1905 eröffnete Bilz oberhalb des Lößnitzgrundes das Bilz-Licht-Luft-Bad (Bilzbad). Er wollte damit ein Ideal der Naturheilbewegung als Teil der Lebensreformbewegung umsetzen: vielen Menschen unabhängig von deren Einkommen – die Eintrittspreise blieben erschwinglich – Aufenthalt und Bewegung in Licht und Luft zu ermöglichen. Die Leitung übernahm 1906 Bilz’ jüngster Sohn Willy Johannes Bilz (1884–1965) zusammen mit seiner Frau Margarete Ottilie, währenddessen sein ältester Bruder Max Alfred Bilz (1877–1939) bereits seit 1905 als Direktor des Sanatoriums nachgefolgt war. Seit 1906 bot das Bilzbad bereits 1.000 Umkleidekabinen an. 1912 ließ Bilz in das Licht-Luft-Bad ein Undosa-Wellenbad einbauen, wie er es im Vorjahr auf der I. Internationalen Hygiene-Ausstellung in Dresden gesehen hatte.
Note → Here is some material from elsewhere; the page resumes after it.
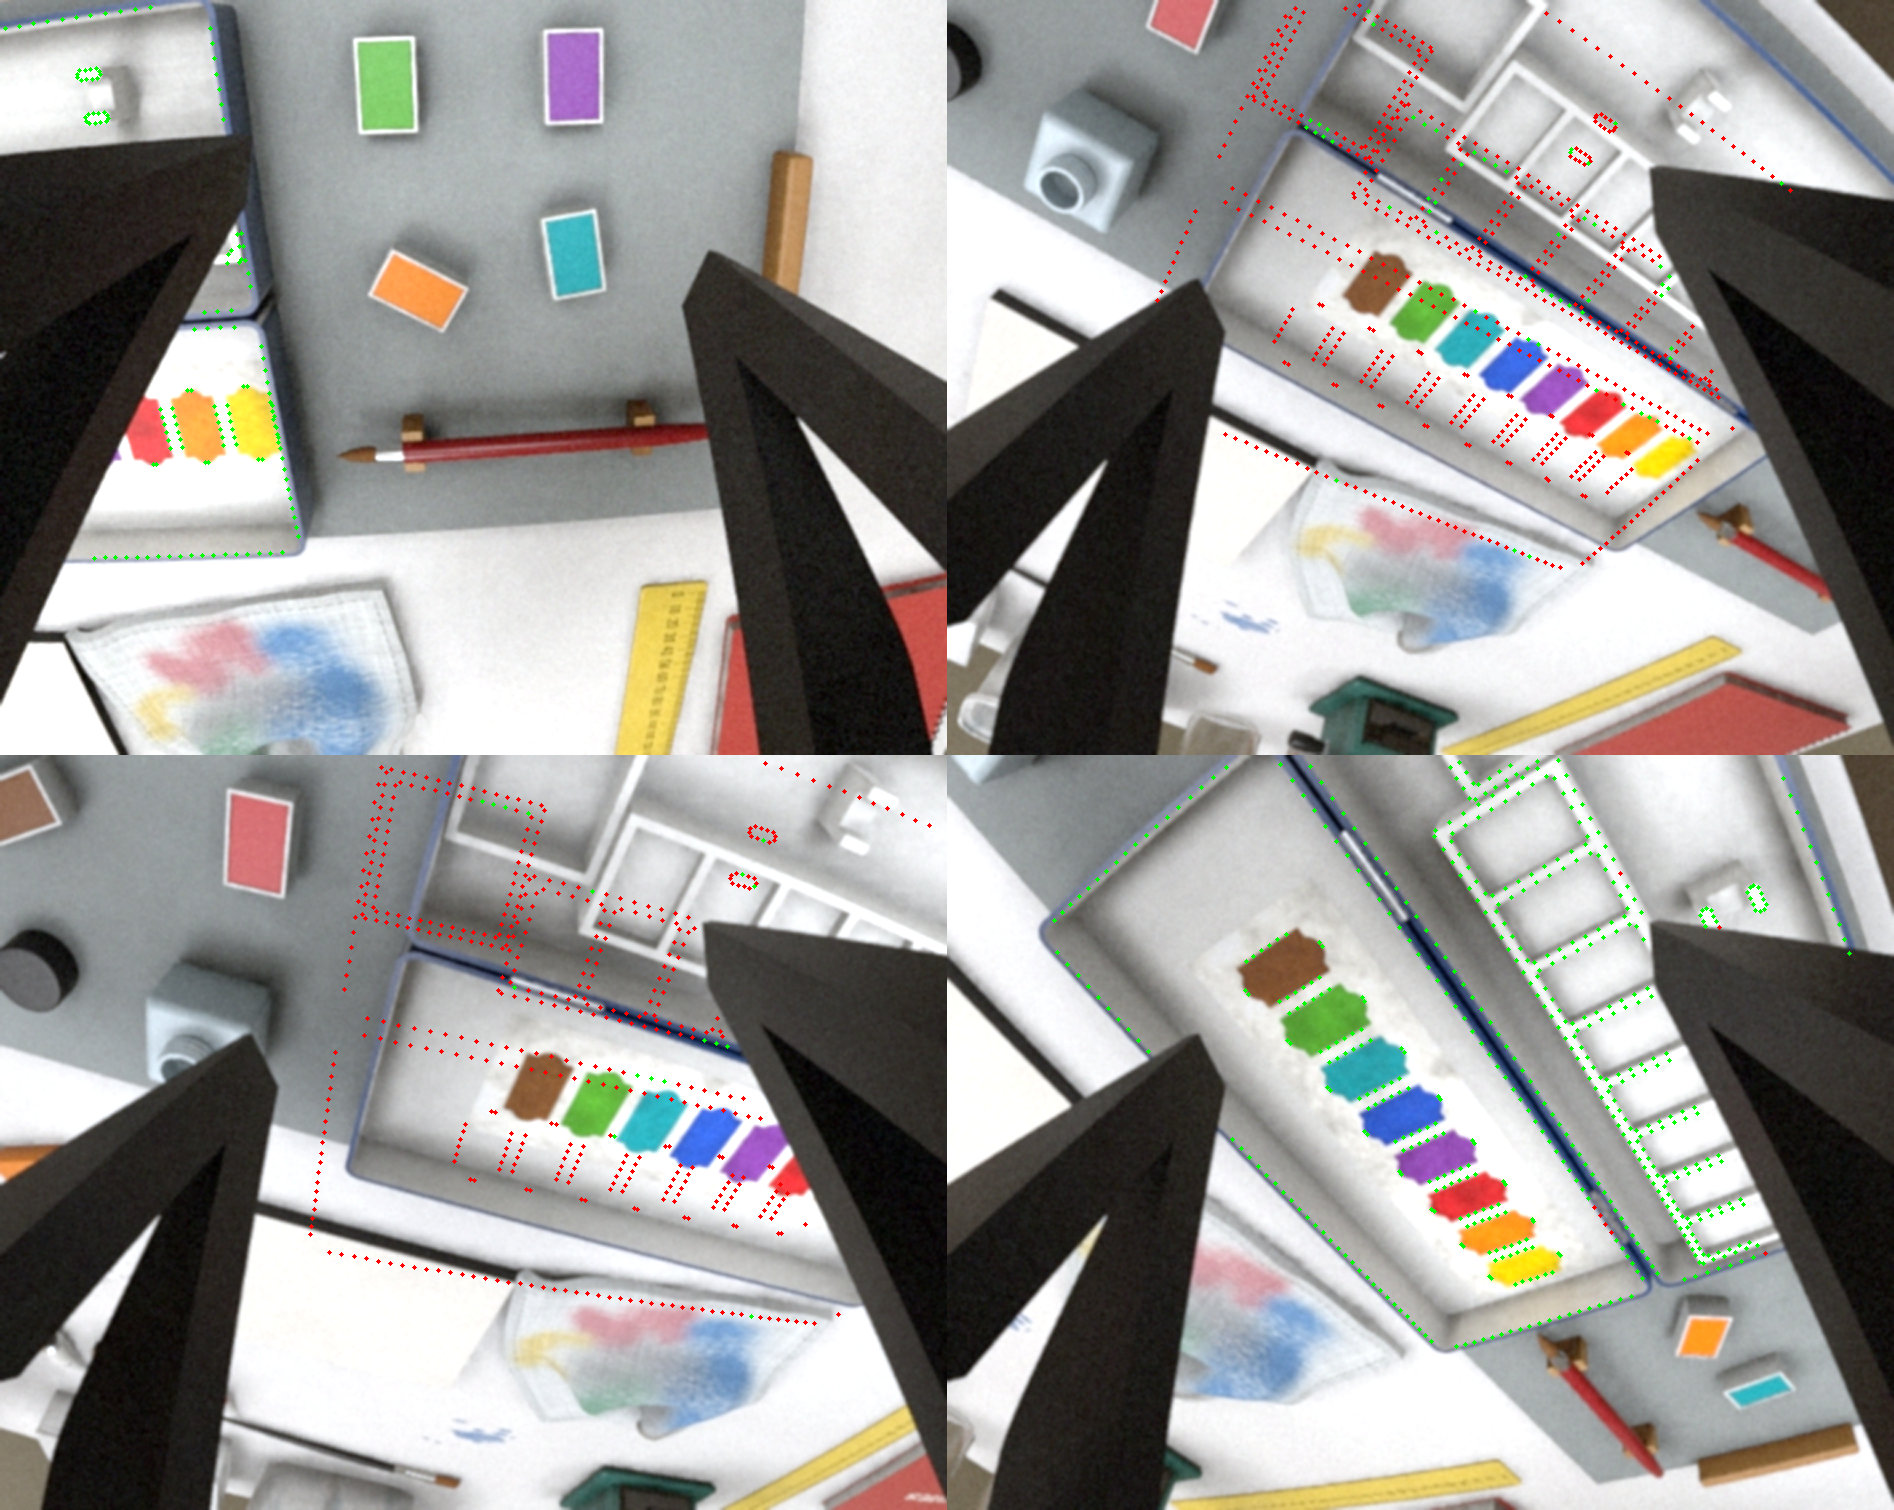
ER erhöhte damit nicht etwa die Attraktivität seines Sanatoriums, sondern des Licht-Luft-Bades, übrigens ohne die Eintrittspreise zu erhöhen. Das Wellenbad ist als technisches Denkmal noch heute in Betrieb und eine Attraktion für die Besucher.

1907 veröffentlichte Bilz einen Science-Fiction-Roman („In hundert Jahren“) von 1130 Seiten, in dem er seine politischen, gesellschafts- und lebensreformerischen Ideale propagiert. Anders als seinen naturheilkundlichen Büchern scheint diesem utopischen Roman kein Erfolg beschert worden zu sein, da er nur wenig Verbreitung fand. Die Gründung des Völkerbundes nach der Katastrophe des Ersten Weltkrieges 1920 muss Bilz als Bestätigung seiner pazifistischen und auf Völkerverständigung ausgerichteten Anschauungen empfunden haben.

Friedrich Eduard Bilz starb am 30. Januar 1922 an seinem Heimatort und wurde auf dem Platz direkt rechts neben seinem langjährigen Freund Karl May auf dem Friedhof Radebeul-Ost beigesetzt. Das heute denkmalgeschützte, aus Stein und Kreuz bestehende schlichte Grabmal trägt die Inschrift „Die Natur war mein Leitstern“.